Due to financial difficulties, the Duse returned on 5 May 1921 on surprising back with the Ibsen play The Lady from the Sea to the stage of the Teatro Balbo in Turin. The crowd celebrated with flowers and gave her a standing ovation accompanied by applause. After brief guest performances in Vienna and London she appeared on 29 October 1923 in New York again a scheduled five-week tour of the USA, with stops in Baltimore, Philadelphia, Washington, Boston, Chicago, New Orleans, Los Angeles, San Francisco and Detroit. On April 1, 1924, the severe health ailing actress met in Pittsburgh, Pennsylvania, where she was diagnosed with severe pneumonia. After an appearance on April 5, she finally collapsed.

Eleonora Duse died at the age of 65 in her hotel room in Pittsburgh. Your coffin was transferred by ship to their home country of Italy. Accompanied by thousands of their compatriots, she was in the cemetery of Asolo, where she had her property, buried.

Reception

Worship during his lifetime

Because of their great skill Eleonora Duse was as named after her as the Garbo, in his own lifetime exuberant " the Divine ". Once George Bernard Shaw, himself a theater critic, had seen her interpretation of the Lady of the Camellias, he put it even more than her rival Sarah Bernhardt.

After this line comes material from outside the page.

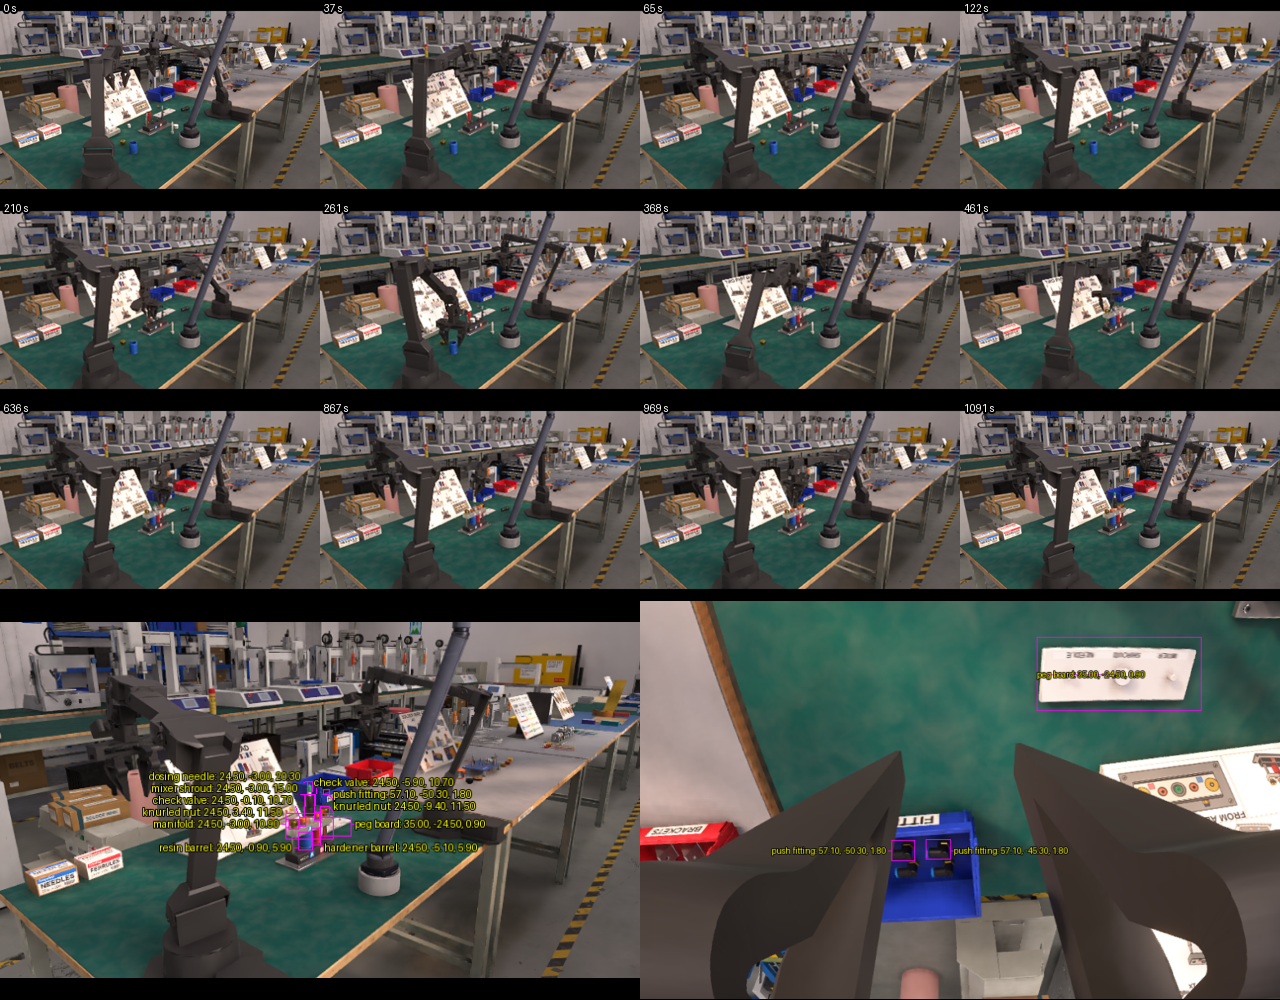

It was developed by many painters, including Franz Spranger and John Singer Sargent, and immortalized by writers such as Rainer Maria Rilke, whom she met in 1912 in Venice, and revered his friend Hugo von Hofmannsthal.

For advance notice of their American tour dedicated to her Time magazine on July 30, 1923 cover story. This made her the first woman on the cover of Time after since the first edition (March 3, 1923) 21 men had appeared on the cover of the magazine ( for example, the then U.S. President Warren G. Harding and Treasury Andrew W. Mellon or international greats such as Mustafa Kemal Atatürk and Winston Churchill).

The then director of the Union Square Theatre in New York, Albert M. Palmer, said during the tour:

" Madame Duse is the greatest actress I've ever seen, and I do not serve to exclude the Bernhardt. [ ... ] I did not think that one could go on stage to such a naturalness. The Duse gives the perfect illusion, and it embodies the figures in stunning realism. "

Aftermath

In addition to their contemporaries Konstantin Sergeyevich Stanislavsky (1863-1938) Eleonora Duse is often referred to as the predecessor of the modern method acting. Above all, American stage actors, acting schools and theater workshops, such as the by Lee Strasberg became known Actors Studio in New York, often invoke the Duse as an early protagonist of the purist style means to express themselves only with physical exertion and waiving unnecessary props. The Duse thus sat increasingly over then- acting conventions of time and developed their own methodology of the play.

The life and work of Duse and primarily their love relationships provided, along with numerous biographies and documentaries, even material for theater productions. The Canadian actor Nick Mancuso staged the play Duse, which was performed in June 2004 in Toronto, Canada.

In various Italian cities, there are theaters that have been named after the actress, so in Bari, Bologna, Genoa and Rome.